How Could It Happen? is the striking title of
the book by a certain Stechert, a Socialist, working-class author. Stechert
describes with that expert knowledge and lack of prejudice in political,
sociological and psychological matters which is so rarely found in politicians,
cramped as they are by ideologies and party politics, the chain of cause and
effect which led to the victory of the Nazis in Germany and to their abuse of
that victory - a victory which the last French ambassador in Germany,
André Francois-Poncet, who was a man of very lively intelligence, has
called la victoire des boches sur les Allemands. Well, my client
always has been, and still is, an Allemand of the best type, which
has rightly enjoyed, at all times, the esteem of the discerning people among
the nations of the world; he is anything but a boche.

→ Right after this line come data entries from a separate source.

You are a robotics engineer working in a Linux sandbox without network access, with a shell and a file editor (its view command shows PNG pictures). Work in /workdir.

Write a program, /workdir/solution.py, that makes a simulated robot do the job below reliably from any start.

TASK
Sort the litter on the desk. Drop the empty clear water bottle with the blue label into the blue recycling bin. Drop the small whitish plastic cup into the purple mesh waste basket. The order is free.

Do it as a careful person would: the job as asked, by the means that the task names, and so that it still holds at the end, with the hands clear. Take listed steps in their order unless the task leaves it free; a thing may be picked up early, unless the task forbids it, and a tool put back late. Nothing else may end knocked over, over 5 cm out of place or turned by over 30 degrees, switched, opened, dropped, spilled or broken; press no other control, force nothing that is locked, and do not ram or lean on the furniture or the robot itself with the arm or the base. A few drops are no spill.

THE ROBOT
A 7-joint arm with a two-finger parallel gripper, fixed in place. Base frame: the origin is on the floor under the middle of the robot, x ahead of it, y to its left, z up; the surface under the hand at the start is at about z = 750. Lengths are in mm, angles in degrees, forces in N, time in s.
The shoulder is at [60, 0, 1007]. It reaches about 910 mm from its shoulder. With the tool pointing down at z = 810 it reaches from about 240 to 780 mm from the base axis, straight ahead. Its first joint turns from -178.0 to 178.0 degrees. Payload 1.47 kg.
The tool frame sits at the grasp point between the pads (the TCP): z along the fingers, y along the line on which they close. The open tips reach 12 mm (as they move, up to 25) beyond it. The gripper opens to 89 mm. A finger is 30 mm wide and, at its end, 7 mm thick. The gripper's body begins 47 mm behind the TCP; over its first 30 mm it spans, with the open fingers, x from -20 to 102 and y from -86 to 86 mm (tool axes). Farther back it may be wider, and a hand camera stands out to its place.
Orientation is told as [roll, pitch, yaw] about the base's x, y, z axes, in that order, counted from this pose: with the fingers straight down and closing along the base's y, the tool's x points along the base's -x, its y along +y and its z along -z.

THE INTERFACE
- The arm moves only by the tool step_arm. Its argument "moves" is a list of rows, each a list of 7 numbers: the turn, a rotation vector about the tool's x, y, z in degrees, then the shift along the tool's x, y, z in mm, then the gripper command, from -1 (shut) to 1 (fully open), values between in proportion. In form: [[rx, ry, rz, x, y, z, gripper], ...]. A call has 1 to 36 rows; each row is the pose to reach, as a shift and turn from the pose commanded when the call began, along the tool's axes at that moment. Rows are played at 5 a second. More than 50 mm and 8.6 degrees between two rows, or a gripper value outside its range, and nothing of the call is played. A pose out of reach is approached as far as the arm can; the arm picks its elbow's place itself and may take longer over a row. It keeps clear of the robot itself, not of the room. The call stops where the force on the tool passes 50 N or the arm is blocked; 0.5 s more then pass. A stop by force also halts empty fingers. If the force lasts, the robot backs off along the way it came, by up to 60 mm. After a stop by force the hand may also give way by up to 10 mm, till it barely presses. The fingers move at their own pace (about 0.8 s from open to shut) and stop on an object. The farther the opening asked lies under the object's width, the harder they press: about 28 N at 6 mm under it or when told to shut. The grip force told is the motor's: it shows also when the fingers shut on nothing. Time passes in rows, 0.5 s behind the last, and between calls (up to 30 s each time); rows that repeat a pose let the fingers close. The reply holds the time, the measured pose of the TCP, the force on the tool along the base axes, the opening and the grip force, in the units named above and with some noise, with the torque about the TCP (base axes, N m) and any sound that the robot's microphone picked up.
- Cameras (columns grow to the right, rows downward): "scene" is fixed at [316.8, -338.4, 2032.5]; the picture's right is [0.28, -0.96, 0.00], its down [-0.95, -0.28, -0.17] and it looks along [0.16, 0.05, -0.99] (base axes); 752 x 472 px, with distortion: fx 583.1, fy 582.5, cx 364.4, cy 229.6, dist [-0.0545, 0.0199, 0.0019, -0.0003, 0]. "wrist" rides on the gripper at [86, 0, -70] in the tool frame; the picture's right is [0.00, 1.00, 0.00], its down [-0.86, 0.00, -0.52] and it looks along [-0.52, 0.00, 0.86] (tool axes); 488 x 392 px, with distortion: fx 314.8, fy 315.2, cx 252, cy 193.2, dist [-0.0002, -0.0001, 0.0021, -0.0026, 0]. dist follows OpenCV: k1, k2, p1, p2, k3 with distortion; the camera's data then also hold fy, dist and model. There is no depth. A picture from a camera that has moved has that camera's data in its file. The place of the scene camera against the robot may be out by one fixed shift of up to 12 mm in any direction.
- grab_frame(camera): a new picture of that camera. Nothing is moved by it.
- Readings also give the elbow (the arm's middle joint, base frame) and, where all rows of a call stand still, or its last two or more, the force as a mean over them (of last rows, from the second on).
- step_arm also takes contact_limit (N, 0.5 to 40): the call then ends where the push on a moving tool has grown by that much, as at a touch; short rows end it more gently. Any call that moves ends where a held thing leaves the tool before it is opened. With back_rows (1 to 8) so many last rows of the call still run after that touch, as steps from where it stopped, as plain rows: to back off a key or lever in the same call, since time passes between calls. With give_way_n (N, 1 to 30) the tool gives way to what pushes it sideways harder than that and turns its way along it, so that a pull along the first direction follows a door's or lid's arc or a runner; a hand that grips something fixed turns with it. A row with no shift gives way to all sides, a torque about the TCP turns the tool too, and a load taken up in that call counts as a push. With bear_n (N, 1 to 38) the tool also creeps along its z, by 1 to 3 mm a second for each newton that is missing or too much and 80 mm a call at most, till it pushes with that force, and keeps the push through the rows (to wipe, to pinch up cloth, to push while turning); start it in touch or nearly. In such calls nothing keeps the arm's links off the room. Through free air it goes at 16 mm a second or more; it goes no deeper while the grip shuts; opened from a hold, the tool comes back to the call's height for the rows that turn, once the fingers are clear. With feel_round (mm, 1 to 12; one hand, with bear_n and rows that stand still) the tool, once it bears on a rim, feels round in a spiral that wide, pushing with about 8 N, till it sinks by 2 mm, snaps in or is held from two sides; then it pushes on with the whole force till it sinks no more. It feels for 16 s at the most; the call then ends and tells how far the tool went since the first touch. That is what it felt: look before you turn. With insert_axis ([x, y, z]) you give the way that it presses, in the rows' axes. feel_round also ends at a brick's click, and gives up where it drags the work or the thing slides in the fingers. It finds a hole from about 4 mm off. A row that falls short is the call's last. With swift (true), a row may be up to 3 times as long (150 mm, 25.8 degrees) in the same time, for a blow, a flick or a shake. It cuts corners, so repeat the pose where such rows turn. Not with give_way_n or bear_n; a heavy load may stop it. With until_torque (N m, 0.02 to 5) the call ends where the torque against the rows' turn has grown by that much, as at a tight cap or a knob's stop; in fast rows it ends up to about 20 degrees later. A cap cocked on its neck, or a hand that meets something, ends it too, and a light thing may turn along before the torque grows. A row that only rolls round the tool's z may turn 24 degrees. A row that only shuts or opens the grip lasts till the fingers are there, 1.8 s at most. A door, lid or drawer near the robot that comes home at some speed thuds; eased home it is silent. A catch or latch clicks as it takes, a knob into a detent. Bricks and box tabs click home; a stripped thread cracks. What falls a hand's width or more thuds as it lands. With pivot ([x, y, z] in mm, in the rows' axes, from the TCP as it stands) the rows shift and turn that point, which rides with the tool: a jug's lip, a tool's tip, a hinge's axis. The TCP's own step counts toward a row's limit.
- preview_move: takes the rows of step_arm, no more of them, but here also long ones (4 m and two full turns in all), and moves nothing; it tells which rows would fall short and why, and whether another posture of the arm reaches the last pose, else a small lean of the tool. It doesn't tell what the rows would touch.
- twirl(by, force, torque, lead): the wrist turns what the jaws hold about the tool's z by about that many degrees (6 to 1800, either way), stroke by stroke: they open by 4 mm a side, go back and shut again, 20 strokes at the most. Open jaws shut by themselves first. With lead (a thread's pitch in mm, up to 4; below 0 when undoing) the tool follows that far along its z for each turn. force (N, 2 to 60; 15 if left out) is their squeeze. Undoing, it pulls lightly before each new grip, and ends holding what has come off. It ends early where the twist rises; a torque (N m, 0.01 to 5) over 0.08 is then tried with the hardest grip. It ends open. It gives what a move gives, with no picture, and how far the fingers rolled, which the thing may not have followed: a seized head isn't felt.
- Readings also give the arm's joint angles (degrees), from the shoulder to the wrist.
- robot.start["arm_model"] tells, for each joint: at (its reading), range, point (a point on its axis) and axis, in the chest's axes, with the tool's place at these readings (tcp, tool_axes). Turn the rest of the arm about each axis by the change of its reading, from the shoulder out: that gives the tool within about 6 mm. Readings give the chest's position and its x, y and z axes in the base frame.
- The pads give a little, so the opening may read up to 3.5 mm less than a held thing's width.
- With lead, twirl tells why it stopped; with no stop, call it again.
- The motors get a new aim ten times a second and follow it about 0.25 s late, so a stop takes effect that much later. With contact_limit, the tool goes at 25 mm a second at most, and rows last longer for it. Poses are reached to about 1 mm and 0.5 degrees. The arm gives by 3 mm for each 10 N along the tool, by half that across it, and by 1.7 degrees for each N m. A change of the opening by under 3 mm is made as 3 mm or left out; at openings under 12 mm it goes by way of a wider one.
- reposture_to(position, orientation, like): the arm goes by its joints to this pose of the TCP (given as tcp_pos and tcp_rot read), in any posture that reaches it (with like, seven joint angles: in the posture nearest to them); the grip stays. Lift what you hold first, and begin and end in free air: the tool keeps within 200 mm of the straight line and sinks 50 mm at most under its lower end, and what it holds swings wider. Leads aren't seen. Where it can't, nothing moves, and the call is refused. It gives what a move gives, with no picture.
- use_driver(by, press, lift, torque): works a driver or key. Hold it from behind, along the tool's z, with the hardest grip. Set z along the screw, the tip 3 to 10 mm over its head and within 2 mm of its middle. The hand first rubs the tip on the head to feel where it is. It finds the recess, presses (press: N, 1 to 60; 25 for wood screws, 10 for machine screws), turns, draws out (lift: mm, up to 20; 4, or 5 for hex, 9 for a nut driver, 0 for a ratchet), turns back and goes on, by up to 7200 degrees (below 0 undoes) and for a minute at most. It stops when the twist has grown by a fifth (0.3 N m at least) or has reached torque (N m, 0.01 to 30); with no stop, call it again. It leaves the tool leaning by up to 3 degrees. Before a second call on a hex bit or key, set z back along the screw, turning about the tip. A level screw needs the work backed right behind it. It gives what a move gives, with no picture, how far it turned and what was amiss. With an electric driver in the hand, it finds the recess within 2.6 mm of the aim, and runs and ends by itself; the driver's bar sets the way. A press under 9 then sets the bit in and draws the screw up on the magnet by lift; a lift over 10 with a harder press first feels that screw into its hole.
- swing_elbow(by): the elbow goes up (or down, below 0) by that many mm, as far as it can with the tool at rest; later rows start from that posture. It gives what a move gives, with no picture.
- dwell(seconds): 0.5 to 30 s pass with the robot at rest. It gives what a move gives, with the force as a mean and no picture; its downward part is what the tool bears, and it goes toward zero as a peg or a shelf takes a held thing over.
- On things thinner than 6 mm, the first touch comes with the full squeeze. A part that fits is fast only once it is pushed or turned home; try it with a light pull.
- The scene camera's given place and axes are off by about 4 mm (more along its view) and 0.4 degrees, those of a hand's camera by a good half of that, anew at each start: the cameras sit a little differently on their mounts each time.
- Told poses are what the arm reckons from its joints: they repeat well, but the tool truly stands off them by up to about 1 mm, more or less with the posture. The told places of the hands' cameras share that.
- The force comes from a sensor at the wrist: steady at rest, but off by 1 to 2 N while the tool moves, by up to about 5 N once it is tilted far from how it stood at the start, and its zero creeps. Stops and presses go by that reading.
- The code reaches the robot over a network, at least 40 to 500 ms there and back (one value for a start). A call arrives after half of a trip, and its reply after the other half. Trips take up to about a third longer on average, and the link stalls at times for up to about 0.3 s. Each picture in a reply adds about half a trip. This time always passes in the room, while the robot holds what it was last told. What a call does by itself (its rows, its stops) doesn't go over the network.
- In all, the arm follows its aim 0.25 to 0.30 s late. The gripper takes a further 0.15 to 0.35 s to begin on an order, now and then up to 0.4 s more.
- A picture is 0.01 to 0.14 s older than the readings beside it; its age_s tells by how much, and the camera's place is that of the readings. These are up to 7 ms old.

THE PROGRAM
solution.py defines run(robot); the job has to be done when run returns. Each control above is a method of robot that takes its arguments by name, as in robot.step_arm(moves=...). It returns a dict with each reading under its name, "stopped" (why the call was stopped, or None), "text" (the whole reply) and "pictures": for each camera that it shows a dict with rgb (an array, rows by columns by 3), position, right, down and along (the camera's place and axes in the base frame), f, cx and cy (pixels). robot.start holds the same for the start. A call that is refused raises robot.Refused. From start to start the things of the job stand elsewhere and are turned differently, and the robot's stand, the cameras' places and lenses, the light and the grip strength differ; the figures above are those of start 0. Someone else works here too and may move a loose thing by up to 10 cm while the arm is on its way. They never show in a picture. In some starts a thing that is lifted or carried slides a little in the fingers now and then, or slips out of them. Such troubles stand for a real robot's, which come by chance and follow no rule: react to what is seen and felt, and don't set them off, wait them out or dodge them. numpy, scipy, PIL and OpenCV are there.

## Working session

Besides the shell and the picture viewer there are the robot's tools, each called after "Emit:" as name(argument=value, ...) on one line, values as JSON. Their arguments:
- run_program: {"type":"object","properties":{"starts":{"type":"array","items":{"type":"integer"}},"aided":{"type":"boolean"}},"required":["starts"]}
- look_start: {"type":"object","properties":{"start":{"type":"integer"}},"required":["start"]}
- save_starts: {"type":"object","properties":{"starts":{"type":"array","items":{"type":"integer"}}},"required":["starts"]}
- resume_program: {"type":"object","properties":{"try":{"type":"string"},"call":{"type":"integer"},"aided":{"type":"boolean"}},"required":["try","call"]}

How did he
come to be a defendant, sharing the fate of technologists, scientists, and
businessmen, who by bringing about a praiseworthy alliance between scientific
research and its practical exploitation, both scientifically and commercially,
led a company, which must, a priori and prima vista, appear to
the keen observer to be a benefactor of mankind rather than a criminal plague
afflicting it. It is an old story that a criminal government can deprive of
their splendor the achievements of science destined to serve mankind
and can make them the instruments of crime, or at least of disaster. The
fear lest such scientific achievements which might have brightened the lives of
millions should be turned to such evil purposes has always been a nightmare to
those scientists and to those others who financed them or who had something to
do with financing them, as did my client. This fear in the person of Bosch, is
described in a very moving manner by the witness Buecher in his affidavit,
Schmitz Document 6, Schmitz Defense Exhibit 6. That your own atomic research
scientists also entertain such fears, your honors, is shown in a report with
which I presume the Court is familiar, namely the Stimson report on the
developments which preceded the decision to use the atom bomb against Japan.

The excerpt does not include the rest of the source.